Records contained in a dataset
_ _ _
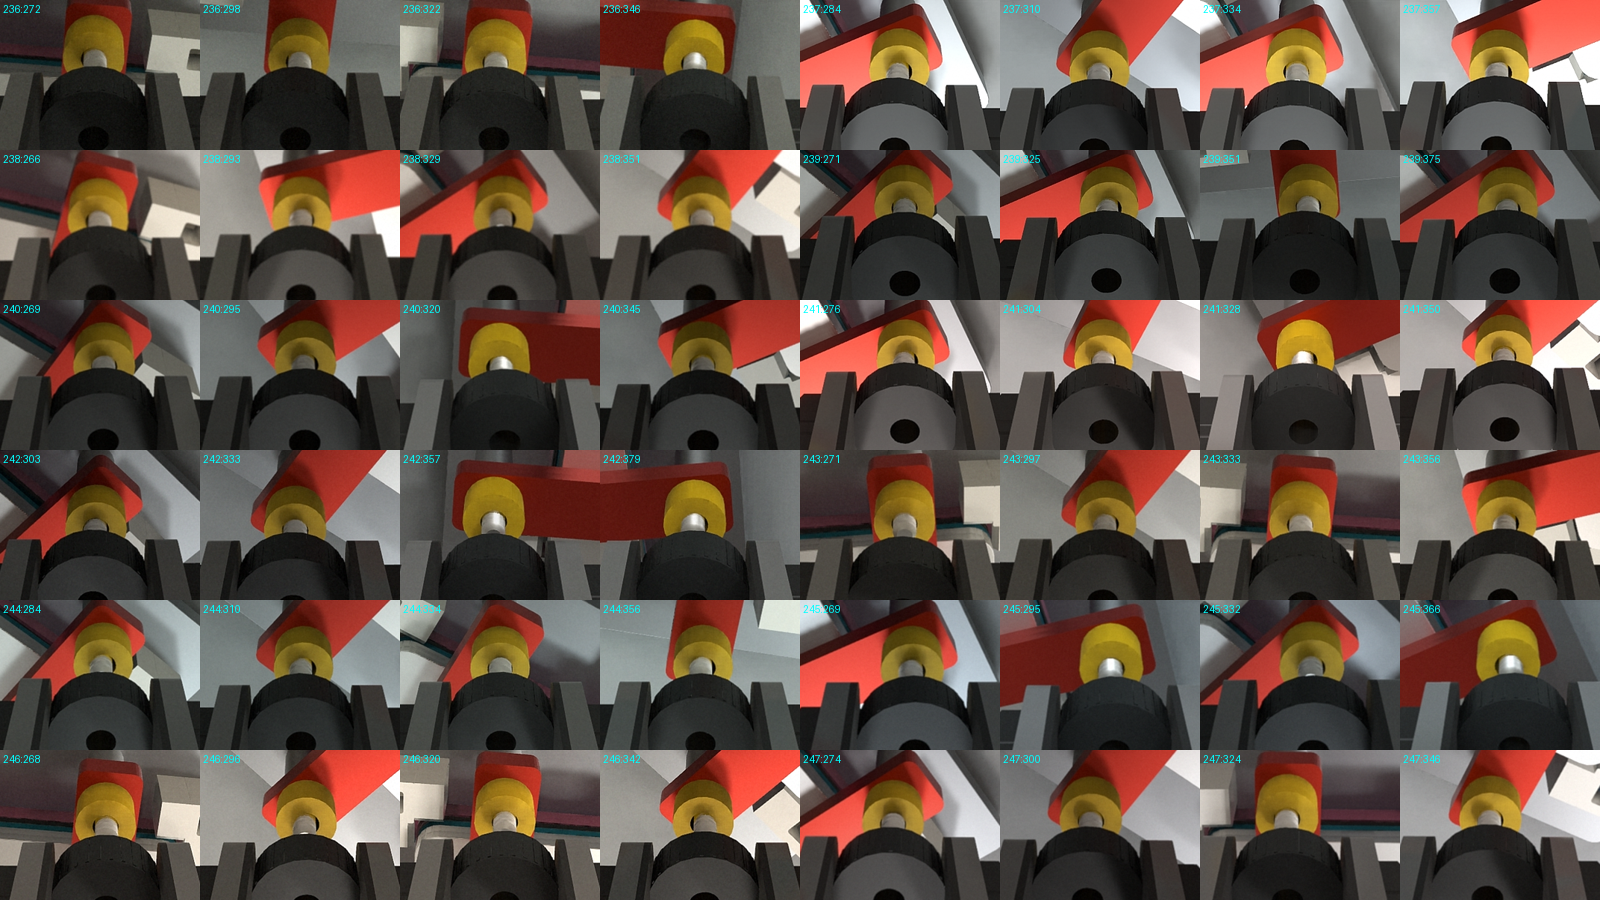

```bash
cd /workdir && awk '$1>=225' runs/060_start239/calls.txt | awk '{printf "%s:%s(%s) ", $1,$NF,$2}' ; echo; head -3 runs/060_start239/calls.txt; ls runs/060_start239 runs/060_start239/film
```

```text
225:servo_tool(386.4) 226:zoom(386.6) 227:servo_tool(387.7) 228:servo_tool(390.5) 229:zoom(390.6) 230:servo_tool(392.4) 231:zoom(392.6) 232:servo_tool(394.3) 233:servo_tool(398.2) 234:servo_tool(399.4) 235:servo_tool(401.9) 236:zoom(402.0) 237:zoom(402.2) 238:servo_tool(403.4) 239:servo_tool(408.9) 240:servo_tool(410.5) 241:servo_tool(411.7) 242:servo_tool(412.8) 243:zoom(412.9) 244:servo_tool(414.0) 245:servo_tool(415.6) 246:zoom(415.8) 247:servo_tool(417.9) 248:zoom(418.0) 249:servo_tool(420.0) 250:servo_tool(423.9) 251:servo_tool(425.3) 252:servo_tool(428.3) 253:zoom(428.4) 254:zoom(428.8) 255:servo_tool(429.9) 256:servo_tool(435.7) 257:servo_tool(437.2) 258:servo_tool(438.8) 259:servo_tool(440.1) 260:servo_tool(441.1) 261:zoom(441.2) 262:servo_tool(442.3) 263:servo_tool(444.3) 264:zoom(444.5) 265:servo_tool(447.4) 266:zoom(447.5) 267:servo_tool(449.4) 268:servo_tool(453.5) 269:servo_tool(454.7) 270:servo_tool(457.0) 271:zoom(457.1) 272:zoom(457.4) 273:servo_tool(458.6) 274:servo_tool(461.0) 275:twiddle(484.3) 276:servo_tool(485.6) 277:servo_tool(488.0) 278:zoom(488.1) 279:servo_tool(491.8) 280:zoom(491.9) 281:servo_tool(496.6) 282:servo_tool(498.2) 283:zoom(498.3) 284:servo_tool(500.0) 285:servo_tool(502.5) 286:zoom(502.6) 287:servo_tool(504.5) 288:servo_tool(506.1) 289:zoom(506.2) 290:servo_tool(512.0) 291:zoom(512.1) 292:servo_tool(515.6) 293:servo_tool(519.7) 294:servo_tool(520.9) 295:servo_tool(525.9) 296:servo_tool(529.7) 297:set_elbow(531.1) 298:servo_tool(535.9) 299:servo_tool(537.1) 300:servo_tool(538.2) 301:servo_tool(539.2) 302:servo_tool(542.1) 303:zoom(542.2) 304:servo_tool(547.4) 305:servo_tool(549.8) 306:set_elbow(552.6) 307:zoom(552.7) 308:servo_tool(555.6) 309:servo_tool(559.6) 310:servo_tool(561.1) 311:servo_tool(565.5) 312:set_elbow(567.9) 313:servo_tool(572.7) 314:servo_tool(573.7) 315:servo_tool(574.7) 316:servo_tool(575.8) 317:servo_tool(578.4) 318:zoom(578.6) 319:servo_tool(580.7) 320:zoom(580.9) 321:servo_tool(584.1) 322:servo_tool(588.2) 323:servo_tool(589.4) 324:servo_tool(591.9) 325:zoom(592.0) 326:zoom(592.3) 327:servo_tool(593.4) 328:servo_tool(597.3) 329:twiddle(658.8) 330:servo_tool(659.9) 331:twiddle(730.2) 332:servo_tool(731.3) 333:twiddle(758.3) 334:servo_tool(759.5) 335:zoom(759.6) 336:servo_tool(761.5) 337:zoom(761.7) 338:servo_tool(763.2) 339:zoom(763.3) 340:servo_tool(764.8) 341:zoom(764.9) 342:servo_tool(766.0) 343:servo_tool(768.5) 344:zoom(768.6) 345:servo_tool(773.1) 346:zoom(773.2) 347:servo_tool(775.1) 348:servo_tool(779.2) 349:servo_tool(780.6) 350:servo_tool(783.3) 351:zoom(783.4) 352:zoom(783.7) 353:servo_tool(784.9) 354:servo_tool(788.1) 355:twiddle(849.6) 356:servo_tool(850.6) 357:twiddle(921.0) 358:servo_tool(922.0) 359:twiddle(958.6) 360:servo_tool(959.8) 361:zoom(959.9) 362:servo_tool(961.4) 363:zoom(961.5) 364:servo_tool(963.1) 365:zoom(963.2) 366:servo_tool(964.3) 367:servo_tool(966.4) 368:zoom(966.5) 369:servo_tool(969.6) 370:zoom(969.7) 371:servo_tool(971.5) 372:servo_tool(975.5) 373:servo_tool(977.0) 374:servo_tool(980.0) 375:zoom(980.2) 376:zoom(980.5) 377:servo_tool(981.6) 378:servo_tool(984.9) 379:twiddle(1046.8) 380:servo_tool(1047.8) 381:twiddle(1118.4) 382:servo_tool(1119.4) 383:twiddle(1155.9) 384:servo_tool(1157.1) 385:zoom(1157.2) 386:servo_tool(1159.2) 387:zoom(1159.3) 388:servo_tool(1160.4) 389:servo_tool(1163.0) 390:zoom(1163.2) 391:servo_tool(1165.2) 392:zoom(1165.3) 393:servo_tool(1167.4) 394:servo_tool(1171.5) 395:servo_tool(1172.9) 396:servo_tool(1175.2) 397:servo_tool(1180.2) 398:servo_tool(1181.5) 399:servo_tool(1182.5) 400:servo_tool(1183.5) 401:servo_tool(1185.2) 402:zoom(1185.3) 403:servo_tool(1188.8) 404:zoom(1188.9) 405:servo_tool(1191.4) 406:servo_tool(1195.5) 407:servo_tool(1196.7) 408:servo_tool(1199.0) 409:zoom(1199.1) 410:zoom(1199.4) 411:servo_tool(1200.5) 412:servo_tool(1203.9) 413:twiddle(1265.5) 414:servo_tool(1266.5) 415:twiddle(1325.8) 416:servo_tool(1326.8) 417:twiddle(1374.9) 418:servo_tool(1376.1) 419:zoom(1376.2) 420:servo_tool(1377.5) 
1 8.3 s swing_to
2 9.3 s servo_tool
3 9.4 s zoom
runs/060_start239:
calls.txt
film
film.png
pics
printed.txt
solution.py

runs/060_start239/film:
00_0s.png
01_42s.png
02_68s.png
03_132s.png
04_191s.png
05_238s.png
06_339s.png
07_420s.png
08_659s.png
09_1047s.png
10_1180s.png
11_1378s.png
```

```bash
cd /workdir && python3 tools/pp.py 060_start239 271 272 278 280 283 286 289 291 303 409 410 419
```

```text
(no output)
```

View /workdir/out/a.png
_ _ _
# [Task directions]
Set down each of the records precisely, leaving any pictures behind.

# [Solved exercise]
```bash
cd /workdir && awk '$1>=225' runs/060_start239/calls.txt | awk '{printf "%s:%s(%s) ", $1,$NF,$2}' ; echo; head -3 runs/060_start239/calls.txt; ls runs/060_start239 runs/060_start239/film
```

```text
225:servo_tool(386.4) 226:zoom(386.6) 227:servo_tool(387.7) 228:servo_tool(390.5) 229:zoom(390.6) 230:servo_tool(392.4) 231:zoom(392.6) 232:servo_tool(394.3) 233:servo_tool(398.2) 234:servo_tool(399.4) 235:servo_tool(401.9) 236:zoom(402.0) 237:zoom(402.2) 238:servo_tool(403.4) 239:servo_tool(408.9) 240:servo_tool(410.5) 241:servo_tool(411.7) 242:servo_tool(412.8) 243:zoom(412.9) 244:servo_tool(414.0) 245:servo_tool(415.6) 246:zoom(415.8) 247:servo_tool(417.9) 248:zoom(418.0) 249:servo_tool(420.0) 250:servo_tool(423.9) 251:servo_tool(425.3) 252:servo_tool(428.3) 253:zoom(428.4) 254:zoom(428.8) 255:servo_tool(429.9) 256:servo_tool(435.7) 257:servo_tool(437.2) 258:servo_tool(438.8) 259:servo_tool(440.1) 260:servo_tool(441.1) 261:zoom(441.2) 262:servo_tool(442.3) 263:servo_tool(444.3) 264:zoom(444.5) 265:servo_tool(447.4) 266:zoom(447.5) 267:servo_tool(449.4) 268:servo_tool(453.5) 269:servo_tool(454.7) 270:servo_tool(457.0) 271:zoom(457.1) 272:zoom(457.4) 273:servo_tool(458.6) 274:servo_tool(461.0) 275:twiddle(484.3) 276:servo_tool(485.6) 277:servo_tool(488.0) 278:zoom(488.1) 279:servo_tool(491.8) 280:zoom(491.9) 281:servo_tool(496.6) 282:servo_tool(498.2) 283:zoom(498.3) 284:servo_tool(500.0) 285:servo_tool(502.5) 286:zoom(502.6) 287:servo_tool(504.5) 288:servo_tool(506.1) 289:zoom(506.2) 290:servo_tool(512.0) 291:zoom(512.1) 292:servo_tool(515.6) 293:servo_tool(519.7) 294:servo_tool(520.9) 295:servo_tool(525.9) 296:servo_tool(529.7) 297:set_elbow(531.1) 298:servo_tool(535.9) 299:servo_tool(537.1) 300:servo_tool(538.2) 301:servo_tool(539.2) 302:servo_tool(542.1) 303:zoom(542.2) 304:servo_tool(547.4) 305:servo_tool(549.8) 306:set_elbow(552.6) 307:zoom(552.7) 308:servo_tool(555.6) 309:servo_tool(559.6) 310:servo_tool(561.1) 311:servo_tool(565.5) 312:set_elbow(567.9) 313:servo_tool(572.7) 314:servo_tool(573.7) 315:servo_tool(574.7) 316:servo_tool(575.8) 317:servo_tool(578.4) 318:zoom(578.6) 319:servo_tool(580.7) 320:zoom(580.9) 321:servo_tool(584.1) 322:servo_tool(588.2) 323:servo_tool(589.4) 324:servo_tool(591.9) 325:zoom(592.0) 326:zoom(592.3) 327:servo_tool(593.4) 328:servo_tool(597.3) 329:twiddle(658.8) 330:servo_tool(659.9) 331:twiddle(730.2) 332:servo_tool(731.3) 333:twiddle(758.3) 334:servo_tool(759.5) 335:zoom(759.6) 336:servo_tool(761.5) 337:zoom(761.7) 338:servo_tool(763.2) 339:zoom(763.3) 340:servo_tool(764.8) 341:zoom(764.9) 342:servo_tool(766.0) 343:servo_tool(768.5) 344:zoom(768.6) 345:servo_tool(773.1) 346:zoom(773.2) 347:servo_tool(775.1) 348:servo_tool(779.2) 349:servo_tool(780.6) 350:servo_tool(783.3) 351:zoom(783.4) 352:zoom(783.7) 353:servo_tool(784.9) 354:servo_tool(788.1) 355:twiddle(849.6) 356:servo_tool(850.6) 357:twiddle(921.0) 358:servo_tool(922.0) 359:twiddle(958.6) 360:servo_tool(959.8) 361:zoom(959.9) 362:servo_tool(961.4) 363:zoom(961.5) 364:servo_tool(963.1) 365:zoom(963.2) 366:servo_tool(964.3) 367:servo_tool(966.4) 368:zoom(966.5) 369:servo_tool(969.6) 370:zoom(969.7) 371:servo_tool(971.5) 372:servo_tool(975.5) 373:servo_tool(977.0) 374:servo_tool(980.0) 375:zoom(980.2) 376:zoom(980.5) 377:servo_tool(981.6) 378:servo_tool(984.9) 379:twiddle(1046.8) 380:servo_tool(1047.8) 381:twiddle(1118.4) 382:servo_tool(1119.4) 383:twiddle(1155.9) 384:servo_tool(1157.1) 385:zoom(1157.2) 386:servo_tool(1159.2) 387:zoom(1159.3) 388:servo_tool(1160.4) 389:servo_tool(1163.0) 390:zoom(1163.2) 391:servo_tool(1165.2) 392:zoom(1165.3) 393:servo_tool(1167.4) 394:servo_tool(1171.5) 395:servo_tool(1172.9) 396:servo_tool(1175.2) 397:servo_tool(1180.2) 398:servo_tool(1181.5) 399:servo_tool(1182.5) 400:servo_tool(1183.5) 401:servo_tool(1185.2) 402:zoom(1185.3) 403:servo_tool(1188.8) 404:zoom(1188.9) 405:servo_tool(1191.4) 406:servo_tool(1195.5) 407:servo_tool(1196.7) 408:servo_tool(1199.0) 409:zoom(1199.1) 410:zoom(1199.4) 411:servo_tool(1200.5) 412:servo_tool(1203.9) 413:twiddle(1265.5) 414:servo_tool(1266.5) 415:twiddle(1325.8) 416:servo_tool(1326.8) 417:twiddle(1374.9) 418:servo_tool(1376.1) 419:zoom(1376.2) 420:servo_tool(1377.5) 
1 8.3 s swing_to
2 9.3 s servo_tool
3 9.4 s zoom
runs/060_start239:
calls.txt
film
film.png
pics
printed.txt
solution.py

runs/060_start239/film:
00_0s.png
01_42s.png
02_68s.png
03_132s.png
04_191s.png
05_238s.png
06_339s.png
07_420s.png
08_659s.png
09_1047s.png
10_1180s.png
11_1378s.png
```

```bash
cd /workdir && python3 tools/pp.py 060_start239 271 272 278 280 283 286 289 291 303 409 410 419
```

```text
(no output)
```

View /workdir/out/a.png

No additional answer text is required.